Стена оказалась на удивление удобной подставкой, когда Капитан буквально сполз по ней спиной вниз, смотря перед собой потерянным взглядом. Но как. как ему в этой ситуации вписать себя в это воспоминание? Вряд ли Бак сейчас осознает, кто ставит над ним этот эксперимент, а даже если осознает сейчас, то вряд ли запомнит. Ведь лица этих техников стали менее чёткими. Просто два человека, все остальное исключительно фантазия Стива.
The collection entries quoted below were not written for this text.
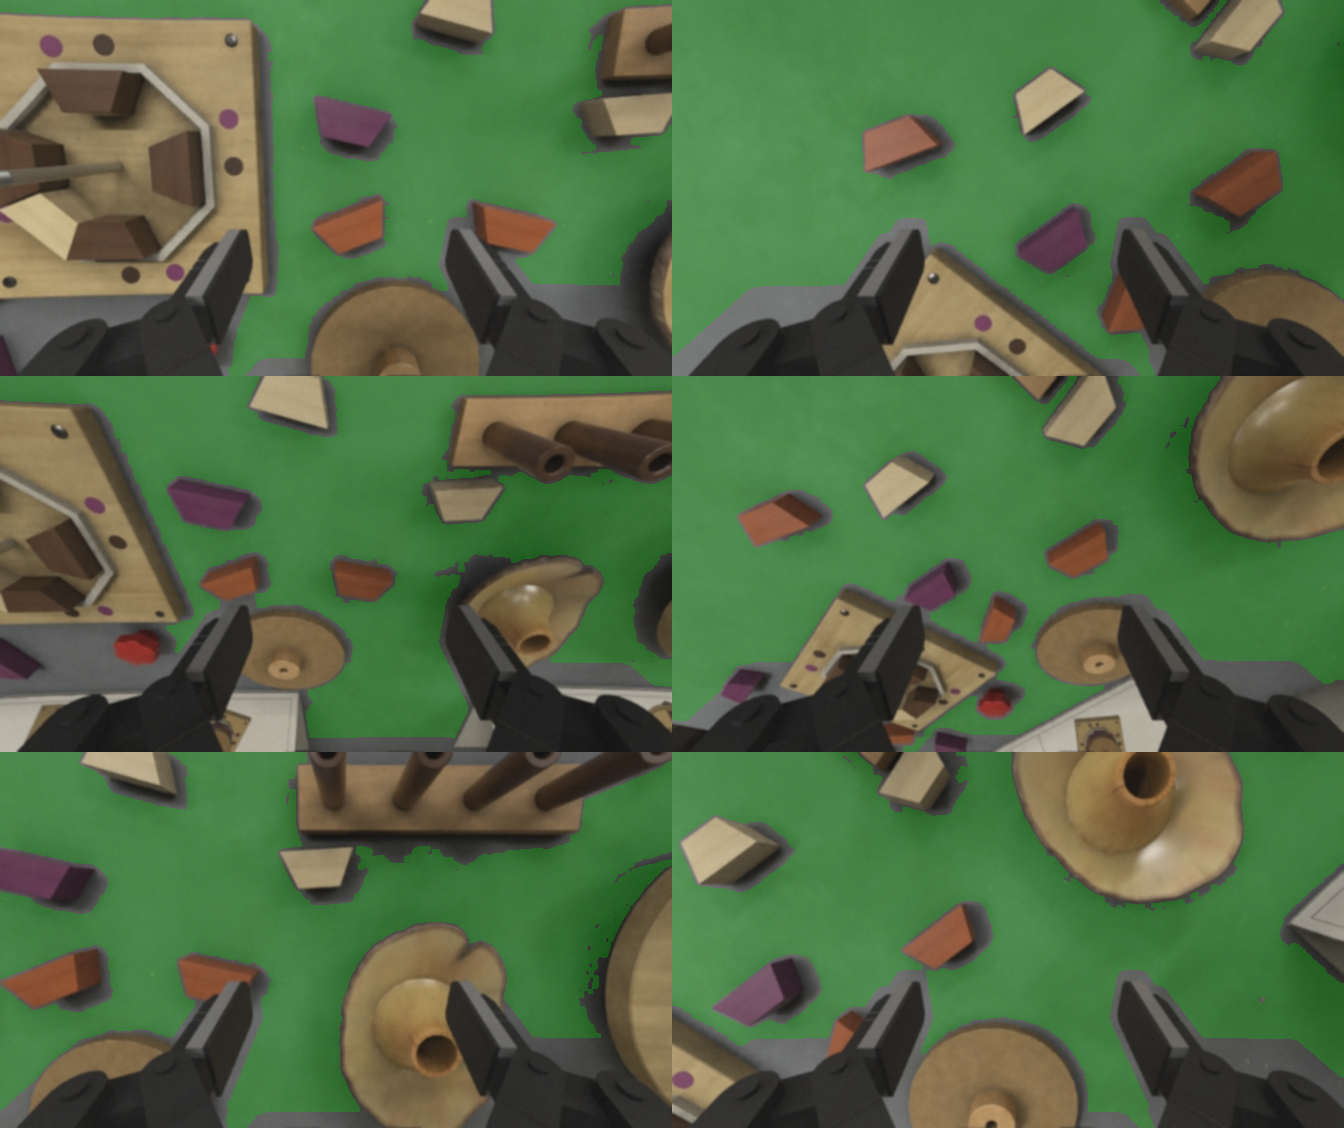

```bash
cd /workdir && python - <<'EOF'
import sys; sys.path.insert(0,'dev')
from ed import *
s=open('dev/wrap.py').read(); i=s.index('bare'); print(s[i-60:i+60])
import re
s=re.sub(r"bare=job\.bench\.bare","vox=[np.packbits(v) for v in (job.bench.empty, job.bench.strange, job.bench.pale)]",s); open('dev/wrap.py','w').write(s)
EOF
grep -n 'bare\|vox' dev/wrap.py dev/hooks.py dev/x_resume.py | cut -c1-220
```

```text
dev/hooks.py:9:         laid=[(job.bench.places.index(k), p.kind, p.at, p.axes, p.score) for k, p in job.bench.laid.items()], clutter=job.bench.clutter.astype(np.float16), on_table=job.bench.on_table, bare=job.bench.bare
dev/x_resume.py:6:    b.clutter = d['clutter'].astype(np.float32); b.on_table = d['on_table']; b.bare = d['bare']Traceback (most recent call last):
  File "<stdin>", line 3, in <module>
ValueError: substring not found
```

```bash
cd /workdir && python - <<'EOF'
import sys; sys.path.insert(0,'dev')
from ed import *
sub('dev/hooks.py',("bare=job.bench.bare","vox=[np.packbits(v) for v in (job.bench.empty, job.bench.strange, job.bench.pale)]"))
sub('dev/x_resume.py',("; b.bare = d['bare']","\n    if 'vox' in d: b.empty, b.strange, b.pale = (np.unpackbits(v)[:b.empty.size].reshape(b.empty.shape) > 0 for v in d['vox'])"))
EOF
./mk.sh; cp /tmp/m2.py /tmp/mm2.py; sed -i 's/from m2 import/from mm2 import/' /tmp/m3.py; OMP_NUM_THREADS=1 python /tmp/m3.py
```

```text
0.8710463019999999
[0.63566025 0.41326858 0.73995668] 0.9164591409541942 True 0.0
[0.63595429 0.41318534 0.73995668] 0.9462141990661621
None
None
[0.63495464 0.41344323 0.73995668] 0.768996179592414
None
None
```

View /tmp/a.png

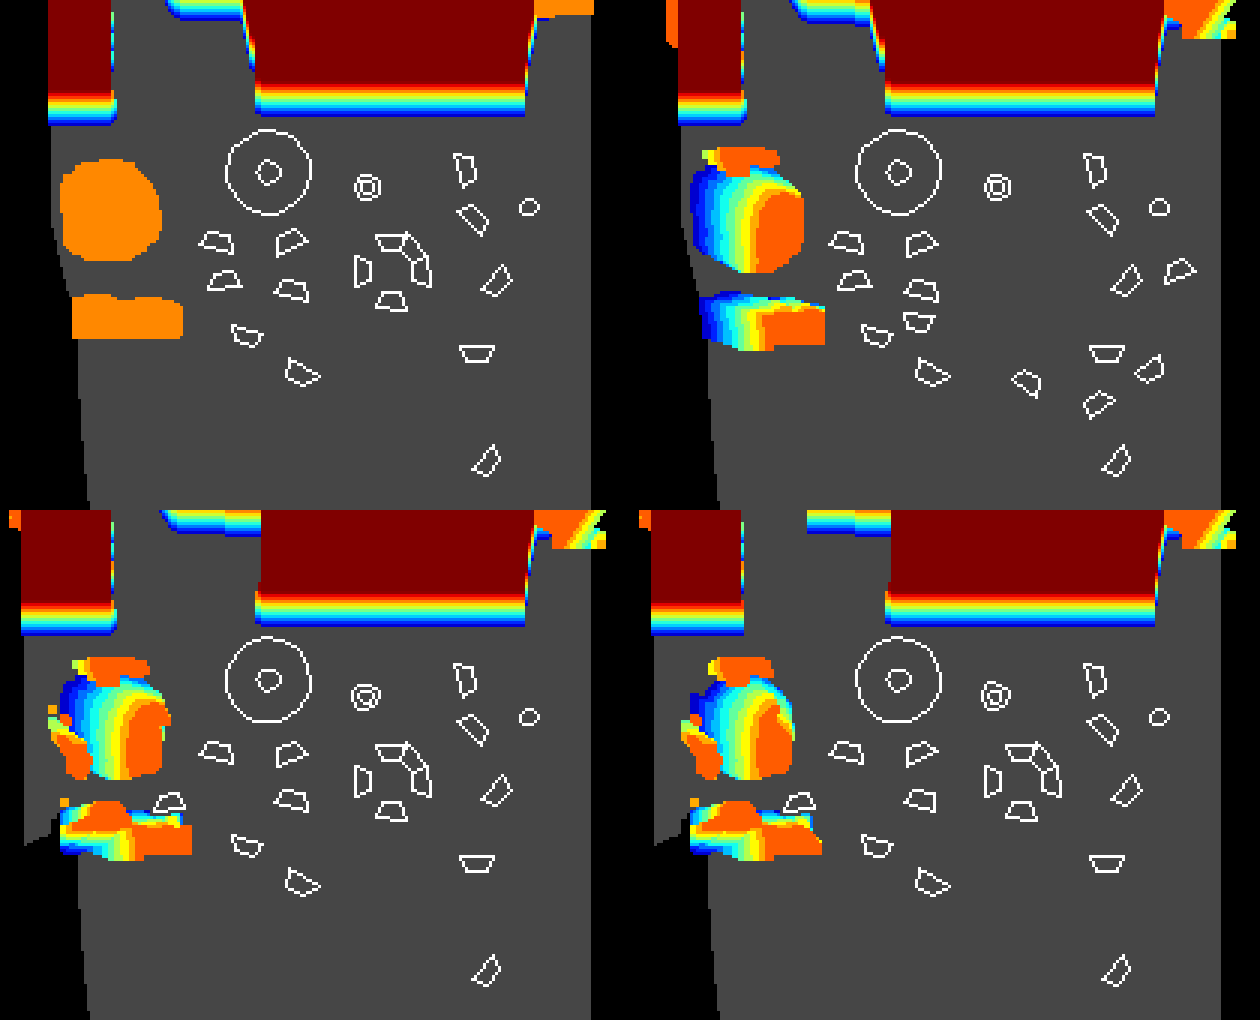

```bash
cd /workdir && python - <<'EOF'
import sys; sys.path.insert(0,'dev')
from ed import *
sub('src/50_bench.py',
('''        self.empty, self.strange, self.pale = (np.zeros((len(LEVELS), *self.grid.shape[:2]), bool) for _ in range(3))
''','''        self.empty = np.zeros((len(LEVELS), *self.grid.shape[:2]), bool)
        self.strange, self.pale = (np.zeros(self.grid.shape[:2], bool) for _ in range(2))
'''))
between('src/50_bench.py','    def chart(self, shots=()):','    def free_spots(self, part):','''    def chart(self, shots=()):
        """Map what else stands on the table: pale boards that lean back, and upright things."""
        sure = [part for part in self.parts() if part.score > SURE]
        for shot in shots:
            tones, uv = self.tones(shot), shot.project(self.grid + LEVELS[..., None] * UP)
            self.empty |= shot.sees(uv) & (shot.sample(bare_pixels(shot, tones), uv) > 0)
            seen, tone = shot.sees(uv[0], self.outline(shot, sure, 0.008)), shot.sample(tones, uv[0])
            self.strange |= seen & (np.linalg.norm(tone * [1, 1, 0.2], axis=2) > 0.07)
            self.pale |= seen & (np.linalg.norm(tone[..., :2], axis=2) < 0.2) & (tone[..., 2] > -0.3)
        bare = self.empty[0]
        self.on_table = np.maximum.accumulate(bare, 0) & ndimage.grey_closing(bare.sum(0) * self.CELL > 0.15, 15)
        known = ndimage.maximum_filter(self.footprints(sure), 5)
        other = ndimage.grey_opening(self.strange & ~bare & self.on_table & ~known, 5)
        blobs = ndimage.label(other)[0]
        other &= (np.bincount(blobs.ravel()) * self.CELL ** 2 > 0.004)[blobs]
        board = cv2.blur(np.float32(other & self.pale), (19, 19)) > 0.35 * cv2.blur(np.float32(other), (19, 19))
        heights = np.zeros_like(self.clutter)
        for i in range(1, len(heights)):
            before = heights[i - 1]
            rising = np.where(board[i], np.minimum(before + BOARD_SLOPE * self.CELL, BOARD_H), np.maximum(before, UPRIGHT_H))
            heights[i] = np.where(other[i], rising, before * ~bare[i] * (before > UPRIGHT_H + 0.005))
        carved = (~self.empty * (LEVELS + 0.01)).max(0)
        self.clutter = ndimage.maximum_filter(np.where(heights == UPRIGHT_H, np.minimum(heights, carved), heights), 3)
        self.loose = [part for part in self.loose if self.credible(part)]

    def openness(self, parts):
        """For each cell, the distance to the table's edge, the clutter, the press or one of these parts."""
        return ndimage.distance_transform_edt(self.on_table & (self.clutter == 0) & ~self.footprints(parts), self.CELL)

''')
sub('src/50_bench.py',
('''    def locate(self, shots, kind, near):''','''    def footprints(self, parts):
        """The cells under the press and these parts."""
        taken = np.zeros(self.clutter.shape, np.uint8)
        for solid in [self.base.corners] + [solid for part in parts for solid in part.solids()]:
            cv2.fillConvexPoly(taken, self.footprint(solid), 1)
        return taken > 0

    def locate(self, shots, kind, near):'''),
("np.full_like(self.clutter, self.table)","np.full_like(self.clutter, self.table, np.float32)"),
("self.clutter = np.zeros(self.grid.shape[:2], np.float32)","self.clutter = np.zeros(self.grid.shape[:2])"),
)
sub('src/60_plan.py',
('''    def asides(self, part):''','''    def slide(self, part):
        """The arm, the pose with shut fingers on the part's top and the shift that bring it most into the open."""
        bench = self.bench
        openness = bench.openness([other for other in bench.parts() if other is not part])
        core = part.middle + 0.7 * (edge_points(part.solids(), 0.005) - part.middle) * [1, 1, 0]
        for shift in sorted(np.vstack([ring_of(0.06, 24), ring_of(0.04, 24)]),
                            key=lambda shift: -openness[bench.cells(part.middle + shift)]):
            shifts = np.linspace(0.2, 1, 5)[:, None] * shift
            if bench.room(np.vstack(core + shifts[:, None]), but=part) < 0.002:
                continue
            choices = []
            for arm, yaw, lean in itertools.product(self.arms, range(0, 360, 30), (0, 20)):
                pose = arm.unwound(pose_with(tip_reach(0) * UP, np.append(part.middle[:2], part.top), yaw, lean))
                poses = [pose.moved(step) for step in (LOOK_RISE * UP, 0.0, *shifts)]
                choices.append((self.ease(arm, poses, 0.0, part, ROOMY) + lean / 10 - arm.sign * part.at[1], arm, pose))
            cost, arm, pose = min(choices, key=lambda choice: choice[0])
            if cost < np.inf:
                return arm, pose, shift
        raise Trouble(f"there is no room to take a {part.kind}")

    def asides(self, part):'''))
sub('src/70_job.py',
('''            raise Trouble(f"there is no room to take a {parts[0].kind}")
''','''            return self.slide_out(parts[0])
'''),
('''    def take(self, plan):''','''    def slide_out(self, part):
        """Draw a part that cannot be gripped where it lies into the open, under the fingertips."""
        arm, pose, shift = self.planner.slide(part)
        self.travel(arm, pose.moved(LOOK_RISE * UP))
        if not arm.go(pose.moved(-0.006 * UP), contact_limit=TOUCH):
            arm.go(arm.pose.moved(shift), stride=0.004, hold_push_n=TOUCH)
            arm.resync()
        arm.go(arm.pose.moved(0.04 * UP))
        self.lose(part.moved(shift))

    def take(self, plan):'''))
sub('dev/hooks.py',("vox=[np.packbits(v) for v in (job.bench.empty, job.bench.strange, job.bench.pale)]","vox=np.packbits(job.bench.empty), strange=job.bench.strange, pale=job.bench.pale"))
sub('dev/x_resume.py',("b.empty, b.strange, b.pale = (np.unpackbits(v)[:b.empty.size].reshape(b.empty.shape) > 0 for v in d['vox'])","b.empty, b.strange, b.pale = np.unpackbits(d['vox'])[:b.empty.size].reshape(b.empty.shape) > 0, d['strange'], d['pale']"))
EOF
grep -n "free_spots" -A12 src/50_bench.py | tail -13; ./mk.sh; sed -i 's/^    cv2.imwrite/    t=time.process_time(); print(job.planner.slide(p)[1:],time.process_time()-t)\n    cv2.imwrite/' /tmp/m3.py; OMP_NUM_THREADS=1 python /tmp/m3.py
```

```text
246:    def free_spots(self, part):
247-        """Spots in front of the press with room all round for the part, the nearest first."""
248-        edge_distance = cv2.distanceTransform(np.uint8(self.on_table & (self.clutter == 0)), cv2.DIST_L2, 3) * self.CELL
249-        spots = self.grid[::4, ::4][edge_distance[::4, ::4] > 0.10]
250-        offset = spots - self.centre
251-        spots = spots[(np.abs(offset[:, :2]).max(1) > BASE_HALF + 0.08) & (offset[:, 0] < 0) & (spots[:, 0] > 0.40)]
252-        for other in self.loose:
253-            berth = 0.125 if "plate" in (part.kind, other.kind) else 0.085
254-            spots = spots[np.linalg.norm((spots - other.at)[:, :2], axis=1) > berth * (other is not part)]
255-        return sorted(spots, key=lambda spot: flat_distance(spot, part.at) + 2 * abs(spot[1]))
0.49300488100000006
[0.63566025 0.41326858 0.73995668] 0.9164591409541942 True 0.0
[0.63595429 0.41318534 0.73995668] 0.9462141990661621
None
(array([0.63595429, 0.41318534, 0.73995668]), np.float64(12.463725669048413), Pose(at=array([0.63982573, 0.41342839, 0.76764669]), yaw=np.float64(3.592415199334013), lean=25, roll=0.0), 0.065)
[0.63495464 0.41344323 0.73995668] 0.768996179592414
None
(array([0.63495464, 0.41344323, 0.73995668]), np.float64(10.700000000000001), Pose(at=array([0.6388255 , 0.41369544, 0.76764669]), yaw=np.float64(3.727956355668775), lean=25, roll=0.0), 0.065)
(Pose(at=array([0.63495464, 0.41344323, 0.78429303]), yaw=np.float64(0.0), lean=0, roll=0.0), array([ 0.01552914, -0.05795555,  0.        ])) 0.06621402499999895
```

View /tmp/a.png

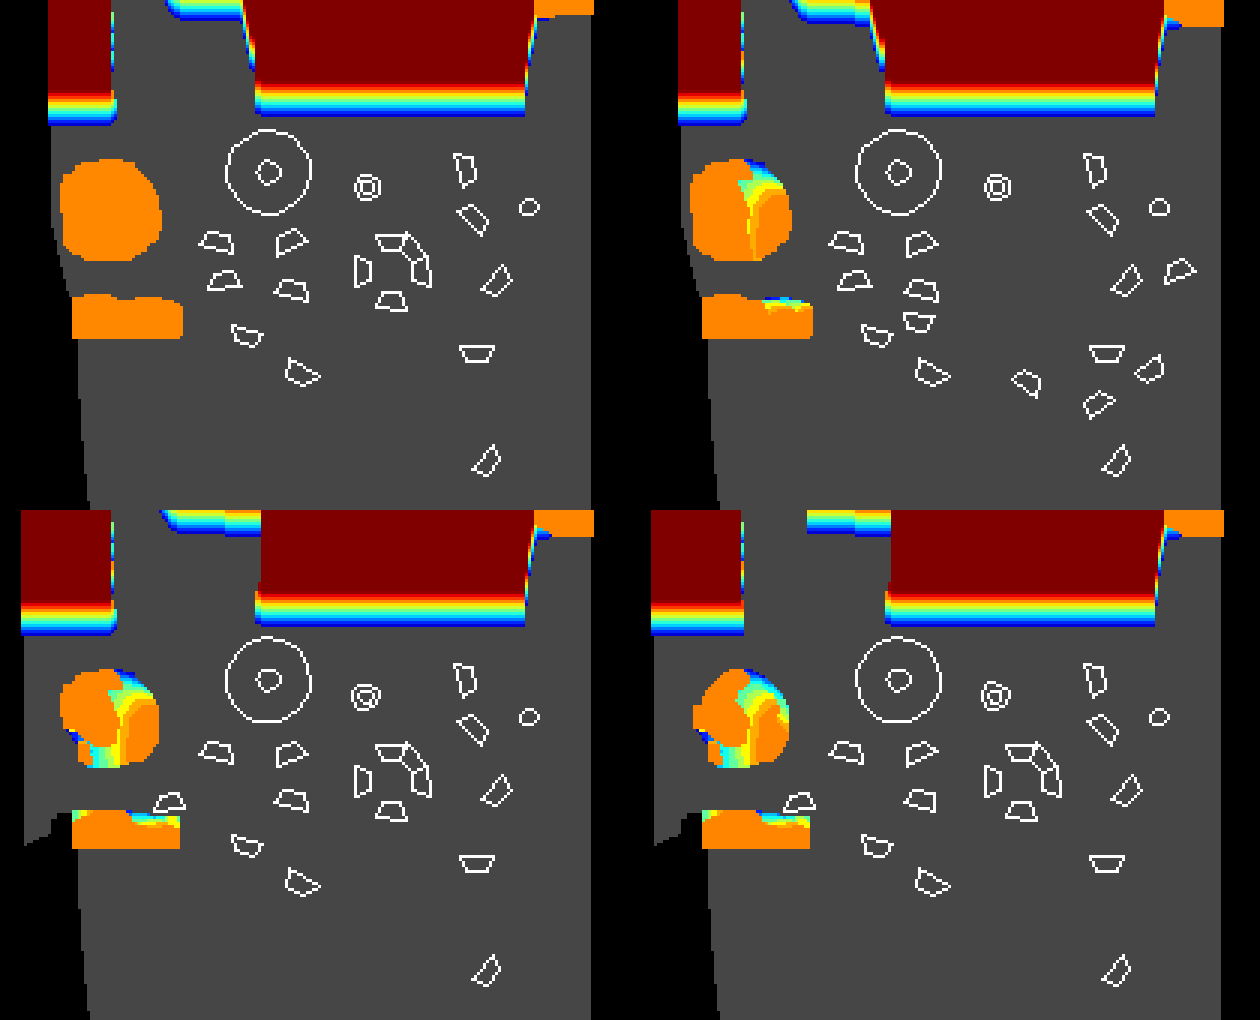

В голову Роджерса не пришло ничего лучше, кроме как подняться и на едва гнущихся ногах прошаркать к этому креслу. Затем он опустился, почти упал на пол, на колени. Как раз у той ручки, к которой была привязана рука Баки. И ладонь этой, не тронутой ещё иглой, живой левой руки Стив взял в свою. Зажмурился, сжав легко, сглотнул. А потом опустил голову.
«Я с тобой.»
Он не мог видеть, как вкололи четвертую дозу, и понял это лишь когда Джеймс сжал его руку так сильно, как никогда. Если бы Стив не был суперсолдатом, возможно, заработал бы какую-нибудь травму. Но сейчас он был рад, что может помочь другу хотя бы так. К сожалению, это движение не было концом, лишь началом. Баки тихо заскулил опять, потом громче. Было слышно, как его голова мечется по подголовнику. Был ли в этом кресле вообще подголовник? Роджерсу не нужно было смотреть, чтобы увидеть напряжение всех мышц. И слава Богу довелось лишь мельком увидеть, как по губам Джеймса стекают струйки крови от того, как их прокусил. А потом прозвучал первый крик. Громкий, надрывный, как попытка вместить хоть часть этой боли, выжигающей каждую маленькую клеточку в теле. Сколько так кричал Баки? Останавливался ли вообще? Отпускало ли хоть на секунду? Кажется, он даже что-то говорил, но что — Кэп так и не понял. Постепенно приступ пошел на спад. Стив открыл глаза как раз в момент, когда Баки кололи пятую. И эта паника, какая была на лице друга, когда Роджерс поднял на него глаза, отпечаталась на изнанке век. Потому что никогда, буквально никогда, ни разу в жизни на этом юном лице не было такого выражения. Капитан вновь зажмурился. И услышал уже отчётливее. — Блять, пожалуйста, — сначала тихо, хриплым умоляющим шепотом, потом все громче, срываясь на крик, — блять, пожалуйста, прошу, остановитесь, хватит! Умоляю вас! Пожалуйста, пожалуйста, молю, умоляю, блять, прошу вас, хватит, ну пожалуйста, пожалуйста… И лучше не становилось. Только хуже с каждым разом. Кажется, Стив слышал, как у Баки хрустнуло одно из запястий, когда его выгнуло от очередного приступа боли. К девятому шприцу Барнс охрип настолько, что уже не мог просить в полный голос, кричать. Он скулил и стонал от боли, метался. Всё его тело выгибало, температура поднялась, как в лихорадке. Рука была мокрой, то и дело норовила выскользнуть из ладони Стива, который сидел у ног друга, прерывисто дыша и по-прежнему склонив голову. Он просто не мог сдвинуться с места. Не мог сделать ничего. Только не отпускать. Ни на секунду.